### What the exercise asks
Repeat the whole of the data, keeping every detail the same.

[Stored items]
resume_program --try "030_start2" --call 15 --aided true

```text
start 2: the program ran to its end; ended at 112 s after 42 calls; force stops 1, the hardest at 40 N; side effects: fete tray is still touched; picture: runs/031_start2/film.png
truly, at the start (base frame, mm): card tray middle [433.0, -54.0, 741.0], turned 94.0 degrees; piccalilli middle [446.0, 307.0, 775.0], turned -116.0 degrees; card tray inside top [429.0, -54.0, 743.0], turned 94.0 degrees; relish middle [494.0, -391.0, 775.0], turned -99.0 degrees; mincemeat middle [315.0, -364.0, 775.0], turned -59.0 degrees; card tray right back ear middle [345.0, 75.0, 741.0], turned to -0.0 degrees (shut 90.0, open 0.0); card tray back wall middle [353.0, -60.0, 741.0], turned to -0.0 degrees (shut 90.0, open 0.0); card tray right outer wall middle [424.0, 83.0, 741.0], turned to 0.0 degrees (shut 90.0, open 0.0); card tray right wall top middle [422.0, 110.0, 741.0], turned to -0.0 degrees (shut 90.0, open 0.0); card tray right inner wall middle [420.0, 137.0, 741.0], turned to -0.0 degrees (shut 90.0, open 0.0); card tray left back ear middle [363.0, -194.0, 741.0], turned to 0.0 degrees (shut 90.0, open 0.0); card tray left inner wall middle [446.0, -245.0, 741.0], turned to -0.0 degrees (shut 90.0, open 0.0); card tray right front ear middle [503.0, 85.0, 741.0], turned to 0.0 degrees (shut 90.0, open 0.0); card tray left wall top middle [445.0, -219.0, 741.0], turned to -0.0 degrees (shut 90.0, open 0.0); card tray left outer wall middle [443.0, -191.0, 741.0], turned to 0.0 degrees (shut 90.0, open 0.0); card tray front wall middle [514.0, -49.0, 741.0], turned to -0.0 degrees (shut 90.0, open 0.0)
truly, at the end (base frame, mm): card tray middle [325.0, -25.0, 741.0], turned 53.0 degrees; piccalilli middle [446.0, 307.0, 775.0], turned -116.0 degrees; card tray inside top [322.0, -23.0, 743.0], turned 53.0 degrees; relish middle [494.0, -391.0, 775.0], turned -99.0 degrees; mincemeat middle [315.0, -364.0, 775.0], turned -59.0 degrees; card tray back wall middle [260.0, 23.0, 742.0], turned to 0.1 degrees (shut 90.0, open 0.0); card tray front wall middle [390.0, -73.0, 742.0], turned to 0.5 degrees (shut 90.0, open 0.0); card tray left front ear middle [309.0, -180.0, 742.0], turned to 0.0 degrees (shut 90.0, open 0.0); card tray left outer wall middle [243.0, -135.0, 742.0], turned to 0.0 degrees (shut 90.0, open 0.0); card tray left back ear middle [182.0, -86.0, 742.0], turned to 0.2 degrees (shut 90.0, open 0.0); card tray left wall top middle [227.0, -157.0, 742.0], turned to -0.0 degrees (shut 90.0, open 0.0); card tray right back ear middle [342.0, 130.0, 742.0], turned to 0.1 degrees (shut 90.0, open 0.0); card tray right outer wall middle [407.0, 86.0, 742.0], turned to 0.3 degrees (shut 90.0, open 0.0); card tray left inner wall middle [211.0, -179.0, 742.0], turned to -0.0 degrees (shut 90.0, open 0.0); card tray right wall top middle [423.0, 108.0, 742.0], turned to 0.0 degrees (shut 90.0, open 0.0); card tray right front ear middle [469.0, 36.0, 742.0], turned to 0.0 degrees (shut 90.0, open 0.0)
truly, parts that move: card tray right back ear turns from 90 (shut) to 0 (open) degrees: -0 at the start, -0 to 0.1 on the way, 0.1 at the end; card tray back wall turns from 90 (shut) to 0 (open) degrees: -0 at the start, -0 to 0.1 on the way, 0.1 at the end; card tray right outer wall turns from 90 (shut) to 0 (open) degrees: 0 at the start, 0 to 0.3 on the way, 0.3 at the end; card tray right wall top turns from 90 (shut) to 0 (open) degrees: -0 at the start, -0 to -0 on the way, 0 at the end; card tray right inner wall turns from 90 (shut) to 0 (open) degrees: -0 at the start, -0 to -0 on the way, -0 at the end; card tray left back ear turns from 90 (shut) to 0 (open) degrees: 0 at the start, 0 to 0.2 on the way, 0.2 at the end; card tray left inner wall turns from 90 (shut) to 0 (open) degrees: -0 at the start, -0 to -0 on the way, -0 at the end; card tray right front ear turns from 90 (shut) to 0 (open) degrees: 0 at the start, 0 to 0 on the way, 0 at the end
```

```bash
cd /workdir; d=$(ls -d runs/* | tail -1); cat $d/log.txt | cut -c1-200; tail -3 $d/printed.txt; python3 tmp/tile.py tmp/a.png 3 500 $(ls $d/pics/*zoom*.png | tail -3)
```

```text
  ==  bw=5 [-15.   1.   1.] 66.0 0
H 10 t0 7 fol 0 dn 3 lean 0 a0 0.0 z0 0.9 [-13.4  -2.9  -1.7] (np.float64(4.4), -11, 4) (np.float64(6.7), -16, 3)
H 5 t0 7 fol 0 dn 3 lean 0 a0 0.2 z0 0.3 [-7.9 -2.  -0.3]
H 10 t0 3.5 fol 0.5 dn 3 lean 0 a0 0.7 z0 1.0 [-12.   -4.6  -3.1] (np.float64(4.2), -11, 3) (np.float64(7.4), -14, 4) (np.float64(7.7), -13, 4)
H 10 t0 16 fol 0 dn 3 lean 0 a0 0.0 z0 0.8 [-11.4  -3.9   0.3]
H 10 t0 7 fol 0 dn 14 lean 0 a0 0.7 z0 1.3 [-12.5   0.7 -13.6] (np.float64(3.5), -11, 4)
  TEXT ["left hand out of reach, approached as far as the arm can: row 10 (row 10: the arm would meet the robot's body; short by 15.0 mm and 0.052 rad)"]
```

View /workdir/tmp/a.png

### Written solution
resume_program --try "030_start2" --call 15 --aided true

```text
start 2: the program ran to its end; ended at 112 s after 42 calls; force stops 1, the hardest at 40 N; side effects: fete tray is still touched; picture: runs/031_start2/film.png
truly, at the start (base frame, mm): card tray middle [433.0, -54.0, 741.0], turned 94.0 degrees; piccalilli middle [446.0, 307.0, 775.0], turned -116.0 degrees; card tray inside top [429.0, -54.0, 743.0], turned 94.0 degrees; relish middle [494.0, -391.0, 775.0], turned -99.0 degrees; mincemeat middle [315.0, -364.0, 775.0], turned -59.0 degrees; card tray right back ear middle [345.0, 75.0, 741.0], turned to -0.0 degrees (shut 90.0, open 0.0); card tray back wall middle [353.0, -60.0, 741.0], turned to -0.0 degrees (shut 90.0, open 0.0); card tray right outer wall middle [424.0, 83.0, 741.0], turned to 0.0 degrees (shut 90.0, open 0.0); card tray right wall top middle [422.0, 110.0, 741.0], turned to -0.0 degrees (shut 90.0, open 0.0); card tray right inner wall middle [420.0, 137.0, 741.0], turned to -0.0 degrees (shut 90.0, open 0.0); card tray left back ear middle [363.0, -194.0, 741.0], turned to 0.0 degrees (shut 90.0, open 0.0); card tray left inner wall middle [446.0, -245.0, 741.0], turned to -0.0 degrees (shut 90.0, open 0.0); card tray right front ear middle [503.0, 85.0, 741.0], turned to 0.0 degrees (shut 90.0, open 0.0); card tray left wall top middle [445.0, -219.0, 741.0], turned to -0.0 degrees (shut 90.0, open 0.0); card tray left outer wall middle [443.0, -191.0, 741.0], turned to 0.0 degrees (shut 90.0, open 0.0); card tray front wall middle [514.0, -49.0, 741.0], turned to -0.0 degrees (shut 90.0, open 0.0)
truly, at the end (base frame, mm): card tray middle [325.0, -25.0, 741.0], turned 53.0 degrees; piccalilli middle [446.0, 307.0, 775.0], turned -116.0 degrees; card tray inside top [322.0, -23.0, 743.0], turned 53.0 degrees; relish middle [494.0, -391.0, 775.0], turned -99.0 degrees; mincemeat middle [315.0, -364.0, 775.0], turned -59.0 degrees; card tray back wall middle [260.0, 23.0, 742.0], turned to 0.1 degrees (shut 90.0, open 0.0); card tray front wall middle [390.0, -73.0, 742.0], turned to 0.5 degrees (shut 90.0, open 0.0); card tray left front ear middle [309.0, -180.0, 742.0], turned to 0.0 degrees (shut 90.0, open 0.0); card tray left outer wall middle [243.0, -135.0, 742.0], turned to 0.0 degrees (shut 90.0, open 0.0); card tray left back ear middle [182.0, -86.0, 742.0], turned to 0.2 degrees (shut 90.0, open 0.0); card tray left wall top middle [227.0, -157.0, 742.0], turned to -0.0 degrees (shut 90.0, open 0.0); card tray right back ear middle [342.0, 130.0, 742.0], turned to 0.1 degrees (shut 90.0, open 0.0); card tray right outer wall middle [407.0, 86.0, 742.0], turned to 0.3 degrees (shut 90.0, open 0.0); card tray left inner wall middle [211.0, -179.0, 742.0], turned to -0.0 degrees (shut 90.0, open 0.0); card tray right wall top middle [423.0, 108.0, 742.0], turned to 0.0 degrees (shut 90.0, open 0.0); card tray right front ear middle [469.0, 36.0, 742.0], turned to 0.0 degrees (shut 90.0, open 0.0)
truly, parts that move: card tray right back ear turns from 90 (shut) to 0 (open) degrees: -0 at the start, -0 to 0.1 on the way, 0.1 at the end; card tray back wall turns from 90 (shut) to 0 (open) degrees: -0 at the start, -0 to 0.1 on the way, 0.1 at the end; card tray right outer wall turns from 90 (shut) to 0 (open) degrees: 0 at the start, 0 to 0.3 on the way, 0.3 at the end; card tray right wall top turns from 90 (shut) to 0 (open) degrees: -0 at the start, -0 to -0 on the way, 0 at the end; card tray right inner wall turns from 90 (shut) to 0 (open) degrees: -0 at the start, -0 to -0 on the way, -0 at the end; card tray left back ear turns from 90 (shut) to 0 (open) degrees: 0 at the start, 0 to 0.2 on the way, 0.2 at the end; card tray left inner wall turns from 90 (shut) to 0 (open) degrees: -0 at the start, -0 to -0 on the way, -0 at the end; card tray right front ear turns from 90 (shut) to 0 (open) degrees: 0 at the start, 0 to 0 on the way, 0 at the end
```

```bash
cd /workdir; d=$(ls -d runs/* | tail -1); cat $d/log.txt | cut -c1-200; tail -3 $d/printed.txt; python3 tmp/tile.py tmp/a.png 3 500 $(ls $d/pics/*zoom*.png | tail -3)
```

```text
  ==  bw=5 [-15.   1.   1.] 66.0 0
H 10 t0 7 fol 0 dn 3 lean 0 a0 0.0 z0 0.9 [-13.4  -2.9  -1.7] (np.float64(4.4), -11, 4) (np.float64(6.7), -16, 3)
H 5 t0 7 fol 0 dn 3 lean 0 a0 0.2 z0 0.3 [-7.9 -2.  -0.3]
H 10 t0 3.5 fol 0.5 dn 3 lean 0 a0 0.7 z0 1.0 [-12.   -4.6  -3.1] (np.float64(4.2), -11, 3) (np.float64(7.4), -14, 4) (np.float64(7.7), -13, 4)
H 10 t0 16 fol 0 dn 3 lean 0 a0 0.0 z0 0.8 [-11.4  -3.9   0.3]
H 10 t0 7 fol 0 dn 14 lean 0 a0 0.7 z0 1.3 [-12.5   0.7 -13.6] (np.float64(3.5), -11, 4)
  TEXT ["left hand out of reach, approached as far as the arm can: row 10 (row 10: the arm would meet the robot's body; short by 15.0 mm and 0.052 rad)"]
```

View /workdir/tmp/a.png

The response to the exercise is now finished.